Rinnovabili protagoniste

Una quota rilevante delle risorse sarà destinata alla transizione energetica, con circa 20 miliardi di euro nelle rinnovabili, in aumento di circa 8 miliardi rispetto al piano precedente. Circa la metà degli investimenti sarà concentrata in Europa, soprattutto tra Italia e Spagna, mentre il resto andrà in mercati considerati stabili e con forte crescita della domanda elettrica, come gli Stati Uniti, trainati anche dallo sviluppo dei data center.

Secondo Cattaneo “gli Usa non sono un mercato a rischio per il settore, anzi li consideriamo un ottimo mercato perché i prezzi sono in rialzo e dove ripartirà più velocemente il consumo con i data center per l’intelligenza artificiale”. Grazie a questi investimenti, Enel prevede di portare la capacità installata oltre gli 80 GW dai circa 68 GW stimati a fine 2025, con oltre il 75% della nuova capacità costituita da eolico e tecnologie programmabili, inclusi sistemi di accumulo a batteria.
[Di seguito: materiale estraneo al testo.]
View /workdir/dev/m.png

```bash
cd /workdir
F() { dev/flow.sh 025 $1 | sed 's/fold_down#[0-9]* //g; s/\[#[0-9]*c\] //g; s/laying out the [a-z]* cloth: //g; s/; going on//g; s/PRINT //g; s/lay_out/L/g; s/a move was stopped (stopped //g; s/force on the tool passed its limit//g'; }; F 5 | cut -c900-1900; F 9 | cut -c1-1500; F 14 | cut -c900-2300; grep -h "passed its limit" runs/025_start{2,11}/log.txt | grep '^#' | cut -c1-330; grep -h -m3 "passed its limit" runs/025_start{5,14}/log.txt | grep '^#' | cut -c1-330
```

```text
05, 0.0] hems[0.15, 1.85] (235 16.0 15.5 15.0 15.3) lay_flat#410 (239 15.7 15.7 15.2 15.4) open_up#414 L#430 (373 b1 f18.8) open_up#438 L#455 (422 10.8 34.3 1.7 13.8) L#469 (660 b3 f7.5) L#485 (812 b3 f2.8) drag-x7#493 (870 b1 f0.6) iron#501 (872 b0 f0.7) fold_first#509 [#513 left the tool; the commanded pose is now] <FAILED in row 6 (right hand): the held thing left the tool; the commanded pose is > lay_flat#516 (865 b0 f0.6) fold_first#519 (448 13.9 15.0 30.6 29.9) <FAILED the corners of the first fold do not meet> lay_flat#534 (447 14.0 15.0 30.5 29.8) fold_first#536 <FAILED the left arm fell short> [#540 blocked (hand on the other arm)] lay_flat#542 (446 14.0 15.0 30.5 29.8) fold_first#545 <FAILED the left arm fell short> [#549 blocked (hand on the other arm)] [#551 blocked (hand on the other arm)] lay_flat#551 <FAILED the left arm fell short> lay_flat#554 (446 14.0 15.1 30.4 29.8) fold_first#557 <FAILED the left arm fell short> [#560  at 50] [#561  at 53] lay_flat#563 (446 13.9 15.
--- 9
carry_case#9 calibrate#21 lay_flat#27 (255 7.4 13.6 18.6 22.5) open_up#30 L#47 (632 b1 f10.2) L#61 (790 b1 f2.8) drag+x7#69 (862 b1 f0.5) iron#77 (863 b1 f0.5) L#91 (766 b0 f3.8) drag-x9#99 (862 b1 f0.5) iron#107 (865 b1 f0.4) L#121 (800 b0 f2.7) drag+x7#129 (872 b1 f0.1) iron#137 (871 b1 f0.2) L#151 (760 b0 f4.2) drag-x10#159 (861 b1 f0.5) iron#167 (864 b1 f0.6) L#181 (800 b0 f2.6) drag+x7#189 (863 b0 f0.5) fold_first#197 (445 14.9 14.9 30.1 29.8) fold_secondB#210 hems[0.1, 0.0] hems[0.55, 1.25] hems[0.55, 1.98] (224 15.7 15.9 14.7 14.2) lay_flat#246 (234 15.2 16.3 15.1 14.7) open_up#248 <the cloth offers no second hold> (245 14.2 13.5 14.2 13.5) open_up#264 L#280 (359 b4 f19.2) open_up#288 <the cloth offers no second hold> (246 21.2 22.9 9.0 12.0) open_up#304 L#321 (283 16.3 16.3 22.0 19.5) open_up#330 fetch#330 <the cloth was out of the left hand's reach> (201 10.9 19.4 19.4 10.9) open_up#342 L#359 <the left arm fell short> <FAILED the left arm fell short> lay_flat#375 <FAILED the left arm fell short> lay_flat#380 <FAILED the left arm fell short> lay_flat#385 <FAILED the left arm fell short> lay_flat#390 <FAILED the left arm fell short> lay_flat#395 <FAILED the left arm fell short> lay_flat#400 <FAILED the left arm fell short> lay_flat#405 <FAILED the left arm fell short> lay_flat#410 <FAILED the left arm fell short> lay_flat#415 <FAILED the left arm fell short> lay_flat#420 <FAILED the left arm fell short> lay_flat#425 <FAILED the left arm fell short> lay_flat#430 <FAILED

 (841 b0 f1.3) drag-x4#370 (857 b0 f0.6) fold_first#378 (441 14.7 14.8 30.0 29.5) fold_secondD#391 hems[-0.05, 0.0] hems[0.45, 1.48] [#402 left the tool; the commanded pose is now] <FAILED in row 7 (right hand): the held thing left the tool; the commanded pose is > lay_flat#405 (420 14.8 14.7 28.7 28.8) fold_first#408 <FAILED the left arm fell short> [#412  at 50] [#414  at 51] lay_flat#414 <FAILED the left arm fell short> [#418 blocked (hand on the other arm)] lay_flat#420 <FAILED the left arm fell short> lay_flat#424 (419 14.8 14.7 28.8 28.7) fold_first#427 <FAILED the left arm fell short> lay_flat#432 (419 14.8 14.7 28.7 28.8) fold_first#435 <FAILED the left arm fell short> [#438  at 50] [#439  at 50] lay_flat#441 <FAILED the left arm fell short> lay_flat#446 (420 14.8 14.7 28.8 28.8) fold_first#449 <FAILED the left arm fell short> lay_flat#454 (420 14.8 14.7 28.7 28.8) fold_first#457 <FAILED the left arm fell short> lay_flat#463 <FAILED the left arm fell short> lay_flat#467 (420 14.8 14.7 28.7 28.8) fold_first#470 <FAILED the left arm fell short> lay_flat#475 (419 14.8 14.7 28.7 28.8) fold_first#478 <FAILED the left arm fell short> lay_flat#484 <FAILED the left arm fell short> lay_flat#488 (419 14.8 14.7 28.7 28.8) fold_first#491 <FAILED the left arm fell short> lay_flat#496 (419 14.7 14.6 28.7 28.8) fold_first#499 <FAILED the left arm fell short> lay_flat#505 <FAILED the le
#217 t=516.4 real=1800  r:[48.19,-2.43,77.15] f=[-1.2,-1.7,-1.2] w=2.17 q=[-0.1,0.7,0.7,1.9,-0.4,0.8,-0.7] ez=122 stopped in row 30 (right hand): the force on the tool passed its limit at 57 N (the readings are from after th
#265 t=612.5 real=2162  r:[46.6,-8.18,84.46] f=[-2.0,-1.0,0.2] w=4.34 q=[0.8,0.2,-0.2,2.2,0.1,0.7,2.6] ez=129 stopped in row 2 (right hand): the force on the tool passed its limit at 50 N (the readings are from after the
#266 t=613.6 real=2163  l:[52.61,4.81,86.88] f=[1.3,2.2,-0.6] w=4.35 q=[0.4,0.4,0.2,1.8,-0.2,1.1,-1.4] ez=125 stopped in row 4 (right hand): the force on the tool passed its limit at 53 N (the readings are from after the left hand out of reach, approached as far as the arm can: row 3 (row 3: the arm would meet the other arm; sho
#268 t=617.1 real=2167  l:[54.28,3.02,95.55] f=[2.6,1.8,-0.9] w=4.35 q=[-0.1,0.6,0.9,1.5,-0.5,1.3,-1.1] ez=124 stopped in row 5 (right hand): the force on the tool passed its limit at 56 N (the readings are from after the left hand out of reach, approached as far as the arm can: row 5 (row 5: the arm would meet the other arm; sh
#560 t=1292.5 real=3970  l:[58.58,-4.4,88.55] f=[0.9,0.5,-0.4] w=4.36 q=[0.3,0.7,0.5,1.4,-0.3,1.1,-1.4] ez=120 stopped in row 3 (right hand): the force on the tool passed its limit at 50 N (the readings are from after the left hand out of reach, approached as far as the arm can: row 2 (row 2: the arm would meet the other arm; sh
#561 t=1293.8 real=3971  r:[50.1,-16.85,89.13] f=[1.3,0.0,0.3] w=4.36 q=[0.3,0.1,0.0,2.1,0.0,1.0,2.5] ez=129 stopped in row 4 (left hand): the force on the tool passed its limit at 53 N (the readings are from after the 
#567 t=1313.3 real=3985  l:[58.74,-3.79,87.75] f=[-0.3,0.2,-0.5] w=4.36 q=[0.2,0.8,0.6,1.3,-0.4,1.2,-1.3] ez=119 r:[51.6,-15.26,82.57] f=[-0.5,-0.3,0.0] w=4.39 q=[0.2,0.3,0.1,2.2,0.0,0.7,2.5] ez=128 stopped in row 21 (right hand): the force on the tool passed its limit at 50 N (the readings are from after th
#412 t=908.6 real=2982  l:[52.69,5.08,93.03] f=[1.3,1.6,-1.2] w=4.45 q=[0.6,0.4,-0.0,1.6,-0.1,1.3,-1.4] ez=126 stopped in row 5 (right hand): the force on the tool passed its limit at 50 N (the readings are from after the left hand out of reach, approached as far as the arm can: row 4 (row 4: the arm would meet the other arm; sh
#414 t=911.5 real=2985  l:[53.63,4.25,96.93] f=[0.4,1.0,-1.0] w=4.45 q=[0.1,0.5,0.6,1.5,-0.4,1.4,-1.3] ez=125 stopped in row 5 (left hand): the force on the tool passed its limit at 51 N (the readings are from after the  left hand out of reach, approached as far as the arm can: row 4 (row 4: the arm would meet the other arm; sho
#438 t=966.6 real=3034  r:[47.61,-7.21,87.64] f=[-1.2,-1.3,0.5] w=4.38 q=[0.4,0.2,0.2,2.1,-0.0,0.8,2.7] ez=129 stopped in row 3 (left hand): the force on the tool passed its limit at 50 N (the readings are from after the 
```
Reti elettriche e clienti al centro

Accanto alla generazione rinnovabile, l’altra grande direttrice del piano riguarda le infrastrutture. 26 miliardi di euro saranno destinati alle reti elettriche, con circa il 55% degli investimenti in Italia, oltre il 20% in Iberia e quasi il 25% in America Latina, aree caratterizzate da visibilità regolatoria e prospettive di crescita.

Parallelamente, il gruppo punta a rafforzare la relazione con i clienti attraverso offerte integrate che combinano energia, gas, fibra e servizi aggiuntivi. L’obiettivo è portare la base clienti sul mercato libero a circa 26 milioni entro il 2028, rispetto ai circa 23 milioni del 2025.

Dividendi in crescita e buyback per gli azionisti

Il piano prevede anche una remunerazione crescente per gli azionisti, sostenuta dalla crescita attesa dell’utile per azione. “In linea con la crescita attesa dell’Eps, si prevede che anche il dividendo per azione aumenti di circa il 6% in termini di Cagr tra il 2025 e il 2028”, ha comunicato la società, che ha inoltre approvato un programma di buyback da 1 miliardo di euro.

Il direttore finanziario Stefano De Angelis ha spiegato che “il mercato già prima del decreto ha preso in considerazione i cambiamenti prevedibili. Adesso c’è stato un cambiamento a livello europeo e c’è una chiara intenzione di rivedere il meccanismo Ets e si sta parlando di un livello più basso”. L’impatto stimato sull’utile netto è di circa 150 milioni l’anno, con un picco di 300 milioni nel 2028, “pari a circa 2 miliardi, attorno a 1,8 miliardi, considerando che sono state introdotte una serie di misure per compensare questo impatto”.

Nel complesso, il Piano 2026-2028 disegna un percorso di crescita che combina disciplina finanziaria, sviluppo internazionale e accelerazione nella transizione energetica, con l’obiettivo di consolidare il posizionamento del gruppo nei mercati chiave e creare valore nel medio periodo. Tant’è vero che la Borsa ha premiato la nuova strategia con un rialzo del 6,8%.